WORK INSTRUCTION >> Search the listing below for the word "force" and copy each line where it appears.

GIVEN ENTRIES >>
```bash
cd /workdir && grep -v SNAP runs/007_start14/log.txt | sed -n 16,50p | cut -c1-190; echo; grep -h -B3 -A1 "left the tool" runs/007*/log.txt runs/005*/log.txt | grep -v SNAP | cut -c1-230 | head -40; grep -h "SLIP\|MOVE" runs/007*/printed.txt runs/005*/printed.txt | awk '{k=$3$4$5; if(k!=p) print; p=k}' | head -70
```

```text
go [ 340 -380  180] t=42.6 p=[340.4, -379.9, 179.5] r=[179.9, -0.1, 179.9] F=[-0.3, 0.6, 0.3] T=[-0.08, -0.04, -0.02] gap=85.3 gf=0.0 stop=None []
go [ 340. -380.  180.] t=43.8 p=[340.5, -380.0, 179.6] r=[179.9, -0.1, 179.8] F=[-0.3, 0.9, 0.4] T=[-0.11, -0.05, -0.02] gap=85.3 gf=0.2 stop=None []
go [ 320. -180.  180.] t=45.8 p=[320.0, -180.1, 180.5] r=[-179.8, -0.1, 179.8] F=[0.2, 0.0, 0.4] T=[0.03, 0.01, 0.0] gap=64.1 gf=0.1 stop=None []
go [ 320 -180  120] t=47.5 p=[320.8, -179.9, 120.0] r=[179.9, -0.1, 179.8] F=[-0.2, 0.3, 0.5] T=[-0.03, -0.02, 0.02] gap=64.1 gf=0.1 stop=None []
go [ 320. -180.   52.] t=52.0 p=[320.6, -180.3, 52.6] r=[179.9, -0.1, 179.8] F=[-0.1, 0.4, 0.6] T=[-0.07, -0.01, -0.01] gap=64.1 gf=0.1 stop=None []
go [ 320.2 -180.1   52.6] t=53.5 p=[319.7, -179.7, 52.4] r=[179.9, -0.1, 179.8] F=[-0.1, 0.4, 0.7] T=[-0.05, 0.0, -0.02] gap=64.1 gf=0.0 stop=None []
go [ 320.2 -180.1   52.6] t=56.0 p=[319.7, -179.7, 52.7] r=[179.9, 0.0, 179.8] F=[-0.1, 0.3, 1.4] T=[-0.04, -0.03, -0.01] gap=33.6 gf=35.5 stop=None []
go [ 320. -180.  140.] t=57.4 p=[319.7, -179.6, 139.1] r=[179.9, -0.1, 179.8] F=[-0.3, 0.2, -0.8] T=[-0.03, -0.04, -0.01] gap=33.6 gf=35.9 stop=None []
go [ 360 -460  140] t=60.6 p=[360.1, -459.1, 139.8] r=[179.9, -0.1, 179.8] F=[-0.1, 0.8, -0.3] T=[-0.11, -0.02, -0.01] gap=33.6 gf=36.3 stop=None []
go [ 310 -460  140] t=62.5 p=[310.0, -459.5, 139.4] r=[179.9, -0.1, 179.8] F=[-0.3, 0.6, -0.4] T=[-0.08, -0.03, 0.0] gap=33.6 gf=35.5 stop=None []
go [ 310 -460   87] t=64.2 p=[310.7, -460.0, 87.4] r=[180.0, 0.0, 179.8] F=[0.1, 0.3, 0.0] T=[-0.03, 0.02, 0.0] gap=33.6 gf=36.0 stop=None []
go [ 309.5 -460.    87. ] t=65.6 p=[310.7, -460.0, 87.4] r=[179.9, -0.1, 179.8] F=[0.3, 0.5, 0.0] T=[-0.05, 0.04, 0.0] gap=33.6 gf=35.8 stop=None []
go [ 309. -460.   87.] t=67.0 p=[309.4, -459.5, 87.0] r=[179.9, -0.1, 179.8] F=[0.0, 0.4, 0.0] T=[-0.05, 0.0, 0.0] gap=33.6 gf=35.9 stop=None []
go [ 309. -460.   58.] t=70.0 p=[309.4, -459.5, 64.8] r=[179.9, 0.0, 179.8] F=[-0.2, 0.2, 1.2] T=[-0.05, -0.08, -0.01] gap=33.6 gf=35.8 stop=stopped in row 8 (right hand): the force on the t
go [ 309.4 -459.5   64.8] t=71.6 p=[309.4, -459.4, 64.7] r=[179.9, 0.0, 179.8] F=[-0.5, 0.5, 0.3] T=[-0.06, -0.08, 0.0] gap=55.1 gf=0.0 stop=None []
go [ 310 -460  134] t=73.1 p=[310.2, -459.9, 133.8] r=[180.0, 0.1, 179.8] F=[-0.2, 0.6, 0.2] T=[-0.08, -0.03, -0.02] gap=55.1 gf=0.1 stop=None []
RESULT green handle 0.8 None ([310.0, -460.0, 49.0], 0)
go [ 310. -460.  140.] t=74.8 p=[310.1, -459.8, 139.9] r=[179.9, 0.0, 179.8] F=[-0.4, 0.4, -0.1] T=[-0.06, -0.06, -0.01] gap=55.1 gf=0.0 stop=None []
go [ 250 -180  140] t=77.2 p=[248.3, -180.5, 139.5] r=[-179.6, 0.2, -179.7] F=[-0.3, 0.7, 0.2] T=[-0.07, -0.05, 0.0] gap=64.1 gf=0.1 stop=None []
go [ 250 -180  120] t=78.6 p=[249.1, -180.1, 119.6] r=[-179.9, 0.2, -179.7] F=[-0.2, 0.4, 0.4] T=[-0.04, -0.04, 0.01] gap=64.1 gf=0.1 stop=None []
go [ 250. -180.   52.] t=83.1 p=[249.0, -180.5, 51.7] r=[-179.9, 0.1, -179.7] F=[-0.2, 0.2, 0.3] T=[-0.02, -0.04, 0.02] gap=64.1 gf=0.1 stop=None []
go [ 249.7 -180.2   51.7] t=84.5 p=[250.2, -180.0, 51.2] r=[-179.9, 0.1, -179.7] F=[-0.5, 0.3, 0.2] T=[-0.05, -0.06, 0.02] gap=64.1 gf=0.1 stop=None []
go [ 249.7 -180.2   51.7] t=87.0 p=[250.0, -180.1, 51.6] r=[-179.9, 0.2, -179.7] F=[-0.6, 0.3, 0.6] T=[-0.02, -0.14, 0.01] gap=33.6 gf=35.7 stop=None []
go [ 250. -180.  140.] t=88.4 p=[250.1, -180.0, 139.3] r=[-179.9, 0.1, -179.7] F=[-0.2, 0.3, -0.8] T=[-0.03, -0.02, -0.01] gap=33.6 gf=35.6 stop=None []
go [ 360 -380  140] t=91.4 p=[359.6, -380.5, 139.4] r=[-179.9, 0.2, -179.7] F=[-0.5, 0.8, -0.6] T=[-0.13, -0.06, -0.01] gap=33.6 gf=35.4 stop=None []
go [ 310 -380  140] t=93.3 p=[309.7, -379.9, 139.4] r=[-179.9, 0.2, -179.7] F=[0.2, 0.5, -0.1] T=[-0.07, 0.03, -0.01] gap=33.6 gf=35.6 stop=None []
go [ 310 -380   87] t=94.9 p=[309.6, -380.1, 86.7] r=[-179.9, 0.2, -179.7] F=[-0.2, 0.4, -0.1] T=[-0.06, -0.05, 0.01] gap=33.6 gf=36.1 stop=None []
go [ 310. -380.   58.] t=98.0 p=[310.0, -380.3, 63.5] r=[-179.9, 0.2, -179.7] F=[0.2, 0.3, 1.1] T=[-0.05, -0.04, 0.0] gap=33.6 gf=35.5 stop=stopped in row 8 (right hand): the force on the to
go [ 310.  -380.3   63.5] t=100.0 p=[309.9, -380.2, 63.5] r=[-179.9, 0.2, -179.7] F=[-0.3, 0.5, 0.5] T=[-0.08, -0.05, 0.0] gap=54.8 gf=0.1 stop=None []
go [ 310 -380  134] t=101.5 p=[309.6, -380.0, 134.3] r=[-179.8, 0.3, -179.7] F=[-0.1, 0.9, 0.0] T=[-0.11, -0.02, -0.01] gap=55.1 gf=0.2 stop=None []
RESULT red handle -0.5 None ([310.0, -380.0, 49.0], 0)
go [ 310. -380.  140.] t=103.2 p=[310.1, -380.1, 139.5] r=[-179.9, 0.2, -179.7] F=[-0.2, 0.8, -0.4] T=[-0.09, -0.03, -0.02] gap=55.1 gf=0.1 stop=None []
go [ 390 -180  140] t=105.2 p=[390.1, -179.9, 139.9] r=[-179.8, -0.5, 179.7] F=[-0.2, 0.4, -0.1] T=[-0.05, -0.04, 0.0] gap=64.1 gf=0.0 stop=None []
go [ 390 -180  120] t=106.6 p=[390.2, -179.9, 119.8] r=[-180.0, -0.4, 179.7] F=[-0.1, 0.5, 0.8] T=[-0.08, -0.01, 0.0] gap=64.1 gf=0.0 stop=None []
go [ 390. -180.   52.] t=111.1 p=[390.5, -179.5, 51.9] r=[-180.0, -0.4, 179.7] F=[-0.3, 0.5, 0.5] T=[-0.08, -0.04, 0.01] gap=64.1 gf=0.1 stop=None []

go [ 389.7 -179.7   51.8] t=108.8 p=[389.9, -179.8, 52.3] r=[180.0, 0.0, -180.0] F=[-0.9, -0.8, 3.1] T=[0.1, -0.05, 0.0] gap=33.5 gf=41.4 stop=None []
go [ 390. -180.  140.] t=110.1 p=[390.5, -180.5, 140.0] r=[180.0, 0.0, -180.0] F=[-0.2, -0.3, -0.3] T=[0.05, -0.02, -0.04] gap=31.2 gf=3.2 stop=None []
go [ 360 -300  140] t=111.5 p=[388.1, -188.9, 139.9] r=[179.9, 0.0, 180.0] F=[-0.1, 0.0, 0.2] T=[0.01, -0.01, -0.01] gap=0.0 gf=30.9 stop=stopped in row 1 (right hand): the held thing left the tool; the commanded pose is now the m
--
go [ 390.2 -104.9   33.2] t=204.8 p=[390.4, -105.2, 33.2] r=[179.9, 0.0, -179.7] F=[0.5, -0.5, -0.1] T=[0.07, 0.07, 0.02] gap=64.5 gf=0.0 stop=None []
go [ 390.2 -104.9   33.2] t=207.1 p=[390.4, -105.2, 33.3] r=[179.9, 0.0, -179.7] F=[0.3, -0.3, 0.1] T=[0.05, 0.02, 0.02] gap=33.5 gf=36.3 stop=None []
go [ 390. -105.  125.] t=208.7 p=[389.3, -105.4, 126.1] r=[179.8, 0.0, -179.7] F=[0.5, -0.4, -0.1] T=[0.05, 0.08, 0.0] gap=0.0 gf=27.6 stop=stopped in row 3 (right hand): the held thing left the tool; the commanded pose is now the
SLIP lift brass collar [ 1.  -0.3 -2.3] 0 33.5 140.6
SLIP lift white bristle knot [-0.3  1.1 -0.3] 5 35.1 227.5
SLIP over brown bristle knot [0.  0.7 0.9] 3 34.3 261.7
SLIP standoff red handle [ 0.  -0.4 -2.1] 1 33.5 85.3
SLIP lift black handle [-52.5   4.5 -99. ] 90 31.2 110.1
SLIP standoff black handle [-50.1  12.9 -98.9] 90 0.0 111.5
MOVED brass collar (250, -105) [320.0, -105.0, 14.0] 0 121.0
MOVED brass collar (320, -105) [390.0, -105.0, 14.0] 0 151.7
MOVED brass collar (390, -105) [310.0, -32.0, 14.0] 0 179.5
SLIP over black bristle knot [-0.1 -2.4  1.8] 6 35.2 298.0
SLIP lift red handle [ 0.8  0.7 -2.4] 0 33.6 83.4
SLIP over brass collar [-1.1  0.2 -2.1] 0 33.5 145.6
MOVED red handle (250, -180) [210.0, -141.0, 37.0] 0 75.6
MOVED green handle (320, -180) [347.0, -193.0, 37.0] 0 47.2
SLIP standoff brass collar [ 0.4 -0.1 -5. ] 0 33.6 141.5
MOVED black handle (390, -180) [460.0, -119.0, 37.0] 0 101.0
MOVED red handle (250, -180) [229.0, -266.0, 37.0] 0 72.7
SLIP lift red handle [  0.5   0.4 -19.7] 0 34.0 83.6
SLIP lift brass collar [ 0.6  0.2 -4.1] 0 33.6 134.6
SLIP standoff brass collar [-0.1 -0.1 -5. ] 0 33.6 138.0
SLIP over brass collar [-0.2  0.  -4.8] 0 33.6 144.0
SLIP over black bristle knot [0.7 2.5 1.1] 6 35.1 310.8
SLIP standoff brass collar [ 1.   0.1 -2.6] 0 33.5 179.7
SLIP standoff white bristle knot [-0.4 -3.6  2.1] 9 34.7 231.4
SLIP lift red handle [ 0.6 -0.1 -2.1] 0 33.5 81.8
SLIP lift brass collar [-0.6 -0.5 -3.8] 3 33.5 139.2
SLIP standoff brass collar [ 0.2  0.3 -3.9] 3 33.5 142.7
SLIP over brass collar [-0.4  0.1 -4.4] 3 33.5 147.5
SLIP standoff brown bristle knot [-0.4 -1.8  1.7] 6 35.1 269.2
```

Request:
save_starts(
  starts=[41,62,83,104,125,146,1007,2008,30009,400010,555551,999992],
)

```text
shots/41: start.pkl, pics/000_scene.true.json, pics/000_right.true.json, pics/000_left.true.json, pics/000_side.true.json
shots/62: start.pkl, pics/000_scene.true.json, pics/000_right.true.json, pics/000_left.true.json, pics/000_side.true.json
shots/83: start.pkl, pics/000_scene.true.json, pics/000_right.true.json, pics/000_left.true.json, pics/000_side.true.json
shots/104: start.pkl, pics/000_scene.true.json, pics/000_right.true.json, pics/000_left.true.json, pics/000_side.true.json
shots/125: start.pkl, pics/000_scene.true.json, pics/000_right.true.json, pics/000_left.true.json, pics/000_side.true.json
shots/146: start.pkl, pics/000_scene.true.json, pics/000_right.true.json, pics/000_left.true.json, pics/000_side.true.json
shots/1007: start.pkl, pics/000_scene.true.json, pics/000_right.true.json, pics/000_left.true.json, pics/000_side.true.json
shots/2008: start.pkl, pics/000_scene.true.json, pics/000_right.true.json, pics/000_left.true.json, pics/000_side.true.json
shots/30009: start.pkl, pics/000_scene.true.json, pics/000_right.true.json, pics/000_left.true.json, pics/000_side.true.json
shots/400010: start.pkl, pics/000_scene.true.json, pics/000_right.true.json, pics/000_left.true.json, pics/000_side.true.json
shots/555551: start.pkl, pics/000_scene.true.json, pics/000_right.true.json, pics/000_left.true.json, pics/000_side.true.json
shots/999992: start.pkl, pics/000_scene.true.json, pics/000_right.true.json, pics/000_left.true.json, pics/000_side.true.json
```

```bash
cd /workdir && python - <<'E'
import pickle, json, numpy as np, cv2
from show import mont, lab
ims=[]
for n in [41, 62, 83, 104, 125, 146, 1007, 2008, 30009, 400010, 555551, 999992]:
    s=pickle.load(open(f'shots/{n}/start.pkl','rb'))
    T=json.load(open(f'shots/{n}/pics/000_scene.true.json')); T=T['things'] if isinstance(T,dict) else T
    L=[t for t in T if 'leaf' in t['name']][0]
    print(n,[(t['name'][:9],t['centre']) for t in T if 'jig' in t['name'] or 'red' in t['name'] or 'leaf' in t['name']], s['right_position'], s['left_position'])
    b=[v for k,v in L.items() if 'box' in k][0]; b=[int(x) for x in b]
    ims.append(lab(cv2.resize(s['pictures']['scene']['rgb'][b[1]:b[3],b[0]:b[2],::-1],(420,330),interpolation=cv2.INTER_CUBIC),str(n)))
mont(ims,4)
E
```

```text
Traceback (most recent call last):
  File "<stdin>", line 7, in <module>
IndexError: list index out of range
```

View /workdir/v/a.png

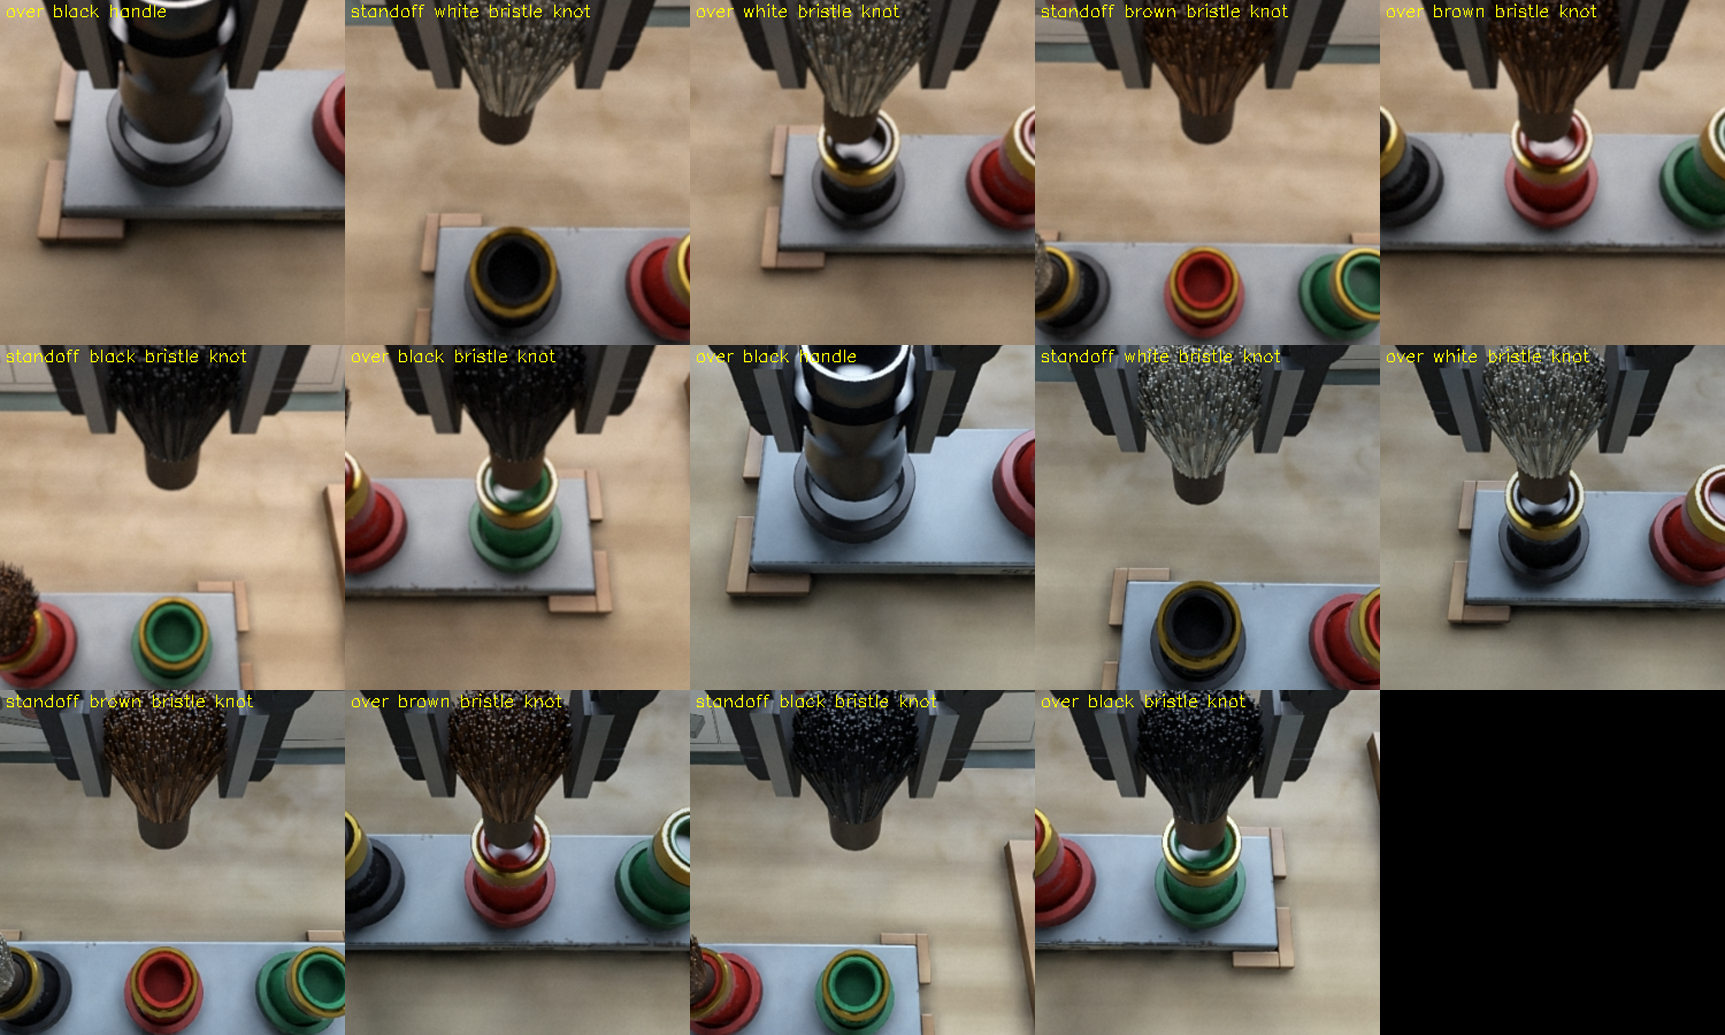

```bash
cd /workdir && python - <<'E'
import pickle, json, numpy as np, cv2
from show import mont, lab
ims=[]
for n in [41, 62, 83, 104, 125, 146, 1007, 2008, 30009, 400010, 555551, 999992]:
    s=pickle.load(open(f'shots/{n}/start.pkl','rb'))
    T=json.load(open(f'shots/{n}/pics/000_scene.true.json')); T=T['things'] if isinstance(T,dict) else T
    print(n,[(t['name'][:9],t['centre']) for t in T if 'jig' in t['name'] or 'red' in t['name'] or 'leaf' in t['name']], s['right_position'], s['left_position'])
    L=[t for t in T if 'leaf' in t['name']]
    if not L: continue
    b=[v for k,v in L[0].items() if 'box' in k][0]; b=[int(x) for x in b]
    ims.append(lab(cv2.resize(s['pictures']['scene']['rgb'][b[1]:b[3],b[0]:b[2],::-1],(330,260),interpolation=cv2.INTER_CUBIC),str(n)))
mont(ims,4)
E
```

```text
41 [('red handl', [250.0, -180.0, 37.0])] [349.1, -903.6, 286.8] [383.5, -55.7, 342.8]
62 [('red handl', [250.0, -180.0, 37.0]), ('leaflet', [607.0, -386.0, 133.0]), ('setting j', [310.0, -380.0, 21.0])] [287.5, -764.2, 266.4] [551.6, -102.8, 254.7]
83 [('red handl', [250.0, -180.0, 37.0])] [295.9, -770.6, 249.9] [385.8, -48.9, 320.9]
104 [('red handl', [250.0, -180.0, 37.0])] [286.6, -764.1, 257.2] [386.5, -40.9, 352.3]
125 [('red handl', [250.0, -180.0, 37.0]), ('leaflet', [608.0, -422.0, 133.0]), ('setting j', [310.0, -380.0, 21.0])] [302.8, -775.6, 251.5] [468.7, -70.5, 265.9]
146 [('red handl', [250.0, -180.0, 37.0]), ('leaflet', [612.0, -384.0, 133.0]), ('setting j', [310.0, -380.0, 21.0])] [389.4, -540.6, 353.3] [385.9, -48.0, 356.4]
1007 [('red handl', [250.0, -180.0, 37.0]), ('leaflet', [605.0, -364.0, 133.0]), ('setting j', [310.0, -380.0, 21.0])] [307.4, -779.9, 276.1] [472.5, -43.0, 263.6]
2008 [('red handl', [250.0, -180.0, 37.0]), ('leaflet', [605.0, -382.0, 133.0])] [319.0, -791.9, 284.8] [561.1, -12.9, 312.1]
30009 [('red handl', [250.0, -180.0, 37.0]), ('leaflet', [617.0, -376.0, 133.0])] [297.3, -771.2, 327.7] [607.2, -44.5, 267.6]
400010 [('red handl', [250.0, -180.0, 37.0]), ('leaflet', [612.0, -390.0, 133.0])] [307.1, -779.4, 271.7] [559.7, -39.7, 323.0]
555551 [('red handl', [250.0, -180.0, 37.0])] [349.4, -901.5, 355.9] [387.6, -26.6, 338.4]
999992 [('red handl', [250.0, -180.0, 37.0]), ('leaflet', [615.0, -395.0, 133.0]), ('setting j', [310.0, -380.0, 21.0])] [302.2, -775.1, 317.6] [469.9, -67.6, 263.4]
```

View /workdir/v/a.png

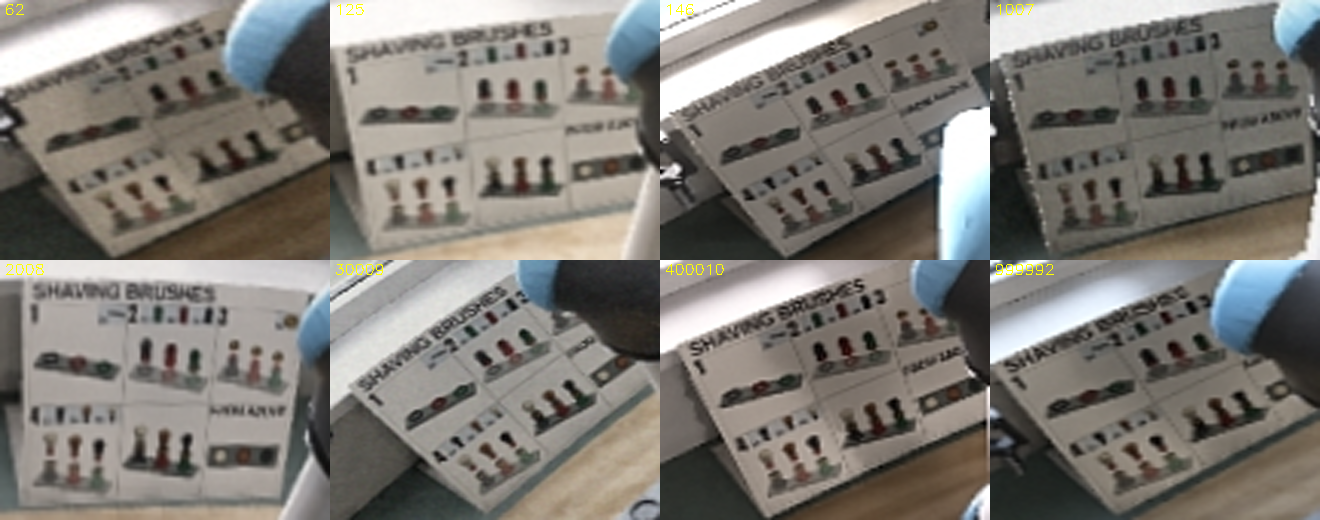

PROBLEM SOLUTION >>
go [ 309. -460.   58.] t=70.0 p=[309.4, -459.5, 64.8] r=[179.9, 0.0, 179.8] F=[-0.2, 0.2, 1.2] T=[-0.05, -0.08, -0.01] gap=33.6 gf=35.8 stop=stopped in row 8 (right hand): the force on the t
go [ 310. -380.   58.] t=98.0 p=[310.0, -380.3, 63.5] r=[-179.9, 0.2, -179.7] F=[0.2, 0.3, 1.1] T=[-0.05, -0.04, 0.0] gap=33.6 gf=35.5 stop=stopped in row 8 (right hand): the force on the to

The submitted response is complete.